03 Dez 2018 - 07h30Por Magnus Behling

Marian Anderson (1897-1993) foi a mais importante contralto, voz feminina grave, do século 20. Marian tinha uma extensão vocal enorme. Um contralto geralmente consegue cantar notas num intervalo de 2 oitavas. Marian cantava com segurança repertório de contralto, mezzo-soprano e eventualmente até de soprano. Outra característica fascinante da sua voz é a mudança de timbre que ela conseguia imprimir em cada música. As interpretações da cantora são de grande profundidade sem nunca resvalar para um virtuosismo vazio.

Com sua arte Anderson teve uma grande importância para o fim da segregação racial nos Estados Unidos. Na época, ela não podia se hospedar em bons hotéis. Seu pianista muitas vezes tinha que entrar nos restaurantes para comprar comida para ela.

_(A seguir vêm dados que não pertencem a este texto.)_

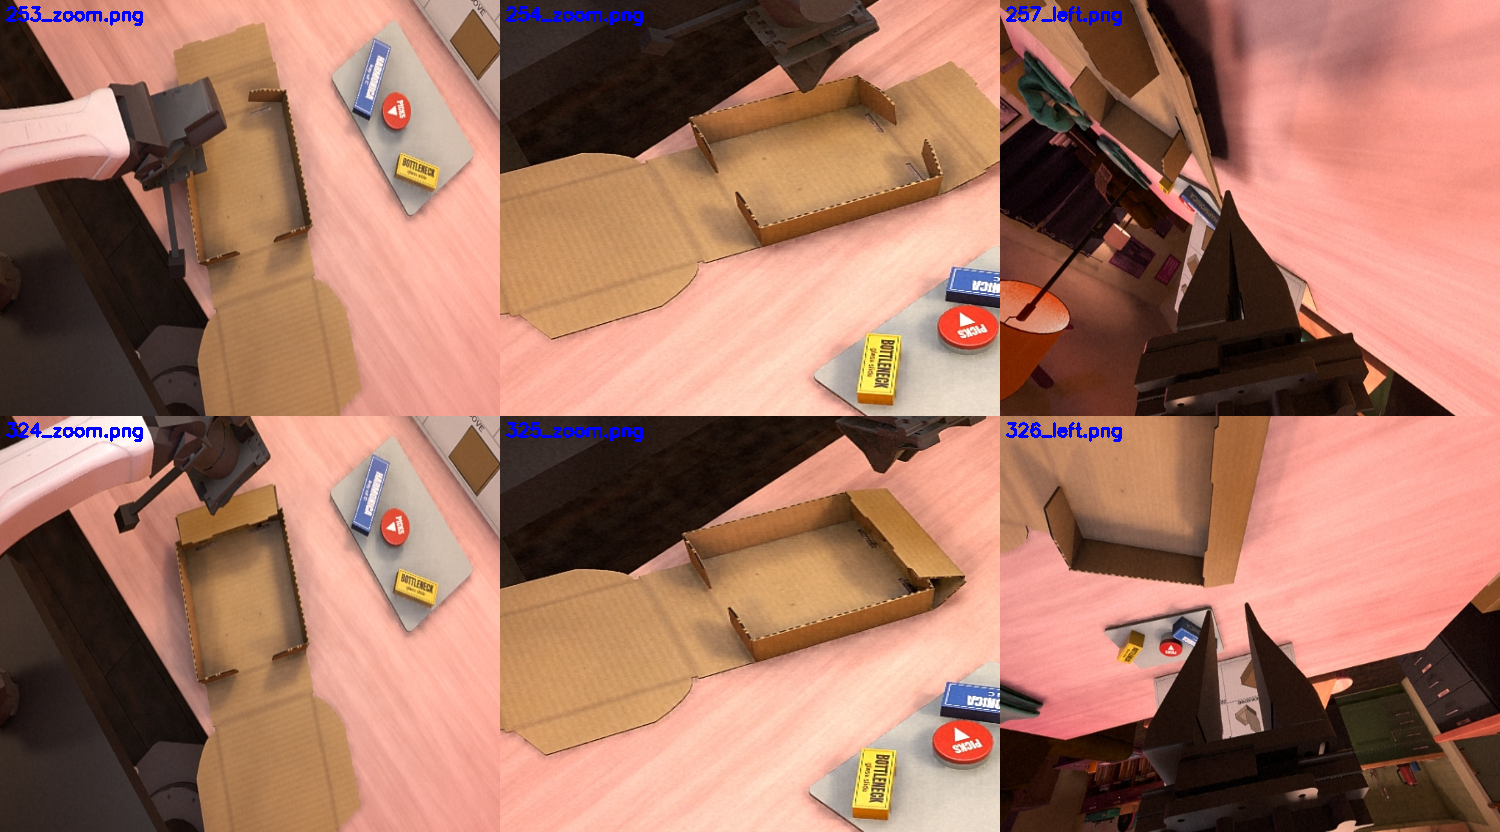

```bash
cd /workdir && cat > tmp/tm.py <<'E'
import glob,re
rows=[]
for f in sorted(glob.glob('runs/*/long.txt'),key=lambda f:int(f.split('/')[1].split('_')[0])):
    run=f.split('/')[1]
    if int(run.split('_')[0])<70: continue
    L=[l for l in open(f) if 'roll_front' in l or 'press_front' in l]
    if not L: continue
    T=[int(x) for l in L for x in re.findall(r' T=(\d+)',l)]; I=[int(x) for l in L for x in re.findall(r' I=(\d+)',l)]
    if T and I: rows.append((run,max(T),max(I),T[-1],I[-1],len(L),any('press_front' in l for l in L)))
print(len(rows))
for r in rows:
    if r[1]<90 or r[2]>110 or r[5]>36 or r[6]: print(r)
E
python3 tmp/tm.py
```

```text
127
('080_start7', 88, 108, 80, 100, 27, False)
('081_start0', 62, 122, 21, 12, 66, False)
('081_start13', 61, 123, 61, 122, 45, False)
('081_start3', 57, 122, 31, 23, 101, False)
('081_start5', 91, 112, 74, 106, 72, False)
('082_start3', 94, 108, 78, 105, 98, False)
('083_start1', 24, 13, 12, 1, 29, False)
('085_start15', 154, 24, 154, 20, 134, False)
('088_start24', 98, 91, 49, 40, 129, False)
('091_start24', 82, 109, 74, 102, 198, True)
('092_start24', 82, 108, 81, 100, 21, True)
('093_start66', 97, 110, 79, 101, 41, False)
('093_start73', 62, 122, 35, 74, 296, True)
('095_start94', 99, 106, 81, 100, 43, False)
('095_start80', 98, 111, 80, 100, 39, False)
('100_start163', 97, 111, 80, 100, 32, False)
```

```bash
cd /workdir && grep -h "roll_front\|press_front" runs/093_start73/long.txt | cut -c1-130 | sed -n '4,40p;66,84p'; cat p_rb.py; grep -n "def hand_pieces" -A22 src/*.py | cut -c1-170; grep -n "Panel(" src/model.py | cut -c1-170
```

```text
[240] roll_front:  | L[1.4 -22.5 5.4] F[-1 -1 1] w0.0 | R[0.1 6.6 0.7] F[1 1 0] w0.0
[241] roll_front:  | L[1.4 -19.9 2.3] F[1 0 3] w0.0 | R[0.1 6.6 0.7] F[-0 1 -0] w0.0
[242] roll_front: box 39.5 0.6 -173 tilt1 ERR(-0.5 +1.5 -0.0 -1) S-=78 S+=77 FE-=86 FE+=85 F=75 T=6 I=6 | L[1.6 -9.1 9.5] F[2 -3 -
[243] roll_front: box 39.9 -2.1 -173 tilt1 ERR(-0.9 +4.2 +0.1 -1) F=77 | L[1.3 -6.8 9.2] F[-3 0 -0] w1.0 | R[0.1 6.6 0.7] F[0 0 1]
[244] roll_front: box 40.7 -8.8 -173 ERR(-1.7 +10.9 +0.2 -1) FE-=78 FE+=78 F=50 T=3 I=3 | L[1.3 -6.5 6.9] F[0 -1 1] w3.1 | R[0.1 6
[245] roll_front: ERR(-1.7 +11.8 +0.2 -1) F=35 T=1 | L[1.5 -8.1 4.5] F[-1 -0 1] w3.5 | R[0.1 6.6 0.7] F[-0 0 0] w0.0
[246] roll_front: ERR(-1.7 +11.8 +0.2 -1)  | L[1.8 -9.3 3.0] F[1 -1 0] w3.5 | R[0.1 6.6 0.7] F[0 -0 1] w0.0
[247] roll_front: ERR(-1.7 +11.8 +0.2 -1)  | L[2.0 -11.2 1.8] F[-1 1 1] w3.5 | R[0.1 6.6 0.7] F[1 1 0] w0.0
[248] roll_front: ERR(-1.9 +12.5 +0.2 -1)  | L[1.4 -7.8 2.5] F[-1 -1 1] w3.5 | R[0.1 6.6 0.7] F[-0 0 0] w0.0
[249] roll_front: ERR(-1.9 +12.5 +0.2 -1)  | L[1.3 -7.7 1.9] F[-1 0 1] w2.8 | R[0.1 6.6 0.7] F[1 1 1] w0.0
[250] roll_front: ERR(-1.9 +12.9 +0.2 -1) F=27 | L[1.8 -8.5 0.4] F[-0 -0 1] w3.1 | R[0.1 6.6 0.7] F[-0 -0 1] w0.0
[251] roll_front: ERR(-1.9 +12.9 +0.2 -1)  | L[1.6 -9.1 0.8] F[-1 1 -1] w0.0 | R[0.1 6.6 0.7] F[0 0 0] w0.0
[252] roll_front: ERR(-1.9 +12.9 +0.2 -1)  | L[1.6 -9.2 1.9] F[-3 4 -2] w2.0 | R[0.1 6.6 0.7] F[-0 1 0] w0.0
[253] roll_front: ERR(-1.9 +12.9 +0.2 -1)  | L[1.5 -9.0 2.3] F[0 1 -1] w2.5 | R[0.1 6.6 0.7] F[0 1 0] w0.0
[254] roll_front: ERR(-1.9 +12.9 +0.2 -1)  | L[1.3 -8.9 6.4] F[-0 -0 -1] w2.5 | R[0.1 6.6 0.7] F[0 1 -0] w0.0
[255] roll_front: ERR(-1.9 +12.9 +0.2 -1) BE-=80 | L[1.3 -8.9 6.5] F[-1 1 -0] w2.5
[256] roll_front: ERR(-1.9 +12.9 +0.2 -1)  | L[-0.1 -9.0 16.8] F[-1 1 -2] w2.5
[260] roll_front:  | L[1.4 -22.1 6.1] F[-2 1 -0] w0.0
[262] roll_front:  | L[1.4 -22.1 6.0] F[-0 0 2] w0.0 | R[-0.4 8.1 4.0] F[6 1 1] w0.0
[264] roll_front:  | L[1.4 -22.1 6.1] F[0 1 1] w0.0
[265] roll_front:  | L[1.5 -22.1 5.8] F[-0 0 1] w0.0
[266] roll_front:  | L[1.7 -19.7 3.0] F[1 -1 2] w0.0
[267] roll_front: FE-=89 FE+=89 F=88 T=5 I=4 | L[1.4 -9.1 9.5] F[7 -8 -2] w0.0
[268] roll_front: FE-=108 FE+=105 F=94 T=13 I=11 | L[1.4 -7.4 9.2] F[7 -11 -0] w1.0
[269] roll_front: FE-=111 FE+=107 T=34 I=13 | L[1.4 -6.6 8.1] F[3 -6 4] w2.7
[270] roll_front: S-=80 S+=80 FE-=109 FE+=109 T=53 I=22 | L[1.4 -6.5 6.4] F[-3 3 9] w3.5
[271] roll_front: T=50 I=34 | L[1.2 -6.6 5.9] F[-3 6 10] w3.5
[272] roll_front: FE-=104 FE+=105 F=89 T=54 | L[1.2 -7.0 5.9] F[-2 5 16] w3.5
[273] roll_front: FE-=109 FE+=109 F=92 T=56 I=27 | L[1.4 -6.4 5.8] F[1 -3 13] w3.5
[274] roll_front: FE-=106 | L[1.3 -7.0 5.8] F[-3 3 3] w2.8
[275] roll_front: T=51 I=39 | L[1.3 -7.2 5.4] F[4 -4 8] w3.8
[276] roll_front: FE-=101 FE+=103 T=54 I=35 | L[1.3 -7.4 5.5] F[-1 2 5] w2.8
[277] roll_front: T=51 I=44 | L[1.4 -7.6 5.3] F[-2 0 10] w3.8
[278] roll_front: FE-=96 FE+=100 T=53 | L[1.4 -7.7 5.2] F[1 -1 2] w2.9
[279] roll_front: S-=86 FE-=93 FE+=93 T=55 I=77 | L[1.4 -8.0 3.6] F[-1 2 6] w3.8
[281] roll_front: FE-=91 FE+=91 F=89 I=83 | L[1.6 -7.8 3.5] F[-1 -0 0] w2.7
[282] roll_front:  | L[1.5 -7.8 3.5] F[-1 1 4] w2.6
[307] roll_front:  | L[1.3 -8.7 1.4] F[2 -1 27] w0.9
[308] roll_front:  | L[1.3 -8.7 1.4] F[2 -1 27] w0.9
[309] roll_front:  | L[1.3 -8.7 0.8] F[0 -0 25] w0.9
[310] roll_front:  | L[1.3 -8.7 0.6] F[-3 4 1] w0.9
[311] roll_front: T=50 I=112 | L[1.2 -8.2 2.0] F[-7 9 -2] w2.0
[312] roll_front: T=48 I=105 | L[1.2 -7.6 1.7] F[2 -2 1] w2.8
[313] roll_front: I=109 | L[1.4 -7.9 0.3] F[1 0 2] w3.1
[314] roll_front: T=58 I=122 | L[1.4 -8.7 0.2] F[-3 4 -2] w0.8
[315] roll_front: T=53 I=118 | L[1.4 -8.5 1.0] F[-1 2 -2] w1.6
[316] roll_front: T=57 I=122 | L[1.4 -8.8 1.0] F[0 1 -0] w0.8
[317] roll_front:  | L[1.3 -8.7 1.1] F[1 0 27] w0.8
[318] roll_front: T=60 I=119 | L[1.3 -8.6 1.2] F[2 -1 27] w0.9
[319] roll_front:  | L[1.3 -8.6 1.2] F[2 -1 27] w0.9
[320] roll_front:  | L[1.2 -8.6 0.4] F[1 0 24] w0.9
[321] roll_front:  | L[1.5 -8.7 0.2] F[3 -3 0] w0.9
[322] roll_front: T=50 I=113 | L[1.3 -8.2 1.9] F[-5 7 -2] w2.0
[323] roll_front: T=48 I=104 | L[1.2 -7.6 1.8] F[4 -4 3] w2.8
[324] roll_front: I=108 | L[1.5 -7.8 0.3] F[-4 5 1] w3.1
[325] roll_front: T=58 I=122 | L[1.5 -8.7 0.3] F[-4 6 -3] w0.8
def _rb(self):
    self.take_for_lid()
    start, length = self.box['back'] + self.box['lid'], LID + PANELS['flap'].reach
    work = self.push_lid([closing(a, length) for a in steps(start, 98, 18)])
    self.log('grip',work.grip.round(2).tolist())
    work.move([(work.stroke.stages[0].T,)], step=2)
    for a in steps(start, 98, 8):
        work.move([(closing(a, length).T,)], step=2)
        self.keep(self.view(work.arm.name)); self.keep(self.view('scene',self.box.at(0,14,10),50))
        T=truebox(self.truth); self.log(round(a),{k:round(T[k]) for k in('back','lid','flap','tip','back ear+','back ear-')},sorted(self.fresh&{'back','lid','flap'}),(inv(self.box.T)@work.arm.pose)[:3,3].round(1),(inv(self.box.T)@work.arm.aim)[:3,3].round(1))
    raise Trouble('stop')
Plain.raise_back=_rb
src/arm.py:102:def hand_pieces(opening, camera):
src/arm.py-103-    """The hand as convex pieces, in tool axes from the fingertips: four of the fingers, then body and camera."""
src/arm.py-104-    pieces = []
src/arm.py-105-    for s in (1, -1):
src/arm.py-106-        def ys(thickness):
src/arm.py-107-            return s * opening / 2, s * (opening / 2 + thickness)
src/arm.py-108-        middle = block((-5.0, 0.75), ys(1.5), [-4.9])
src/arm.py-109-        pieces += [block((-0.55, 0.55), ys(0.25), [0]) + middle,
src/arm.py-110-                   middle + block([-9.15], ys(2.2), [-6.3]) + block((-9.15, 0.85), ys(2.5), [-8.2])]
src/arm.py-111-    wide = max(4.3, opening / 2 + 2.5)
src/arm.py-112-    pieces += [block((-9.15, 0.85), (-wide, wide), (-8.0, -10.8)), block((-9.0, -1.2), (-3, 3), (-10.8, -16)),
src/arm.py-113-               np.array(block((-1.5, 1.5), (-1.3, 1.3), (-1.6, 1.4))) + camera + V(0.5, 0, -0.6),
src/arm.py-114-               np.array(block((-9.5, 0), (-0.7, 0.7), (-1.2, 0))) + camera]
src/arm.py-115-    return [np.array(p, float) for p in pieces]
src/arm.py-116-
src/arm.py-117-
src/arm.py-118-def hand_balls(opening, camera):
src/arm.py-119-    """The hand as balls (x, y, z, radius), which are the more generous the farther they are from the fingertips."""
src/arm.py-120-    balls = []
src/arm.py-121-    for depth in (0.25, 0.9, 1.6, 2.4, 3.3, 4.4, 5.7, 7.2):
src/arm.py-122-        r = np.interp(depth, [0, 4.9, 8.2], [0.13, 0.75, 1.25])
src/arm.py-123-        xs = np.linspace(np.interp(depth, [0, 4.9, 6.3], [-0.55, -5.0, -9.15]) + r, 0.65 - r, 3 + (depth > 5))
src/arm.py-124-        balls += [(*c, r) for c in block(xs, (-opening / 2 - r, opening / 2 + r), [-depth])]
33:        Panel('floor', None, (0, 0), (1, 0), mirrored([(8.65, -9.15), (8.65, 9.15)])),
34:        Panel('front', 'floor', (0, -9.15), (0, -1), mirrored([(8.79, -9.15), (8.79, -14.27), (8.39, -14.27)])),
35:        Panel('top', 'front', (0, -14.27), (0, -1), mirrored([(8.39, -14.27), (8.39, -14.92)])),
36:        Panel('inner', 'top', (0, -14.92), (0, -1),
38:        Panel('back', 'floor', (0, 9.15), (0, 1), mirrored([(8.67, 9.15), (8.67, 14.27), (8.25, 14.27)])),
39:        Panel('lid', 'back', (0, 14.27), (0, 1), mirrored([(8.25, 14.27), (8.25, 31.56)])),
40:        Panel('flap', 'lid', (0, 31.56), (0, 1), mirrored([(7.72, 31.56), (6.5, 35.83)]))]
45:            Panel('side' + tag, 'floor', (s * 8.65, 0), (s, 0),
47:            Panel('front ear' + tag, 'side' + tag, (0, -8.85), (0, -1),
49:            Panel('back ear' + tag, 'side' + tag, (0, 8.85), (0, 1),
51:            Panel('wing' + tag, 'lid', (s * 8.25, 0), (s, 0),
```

O crítico Alex Ross nos lembra que no início da carreira Anderson ficou conhecida como a “contralto de cor”, mas no final da década de 1930 ela era a contralto, representante máxima do seu tipo de voz. O maestro Arturo Toscanini disse que "Uma voz como a sua é ouvida somente uma vez a cada cem anos".

O início da sua carreira nos EUA foi bastante difícil e o sucesso ocorreu primeiro na Europa onde fez várias turnês. No retorno de uma destas viagens Marian pretendia realizar um recital em Washington no Constitution Hall, na época o maior teatro da cidade. Os administradores do teatro por puro preconceito se negaram a realizar o concerto. A primeira-dama Eleanor Roosevelt indignada se queixou com o marido e este sugeriu um concerto ao ar livre nas escadarias do Memorial de Lincoln. O Concerto realizado para 75.000 pessoas no domingo de páscoa de 1939 entrou para a história americana.

Anderson foi a primeira negra a cantar no Metropolitan Opera em 1955 e abriu caminho para divas como Leontyne Price e Grace Bumbry.

Uma das grandes parcerias artísticas foi com o violista William Primrose (1904-1982). Para Primrose as gravações que realizou com Marian Anderson foram algumas das experiências musicais mais gratificantes da sua ilustre carreira.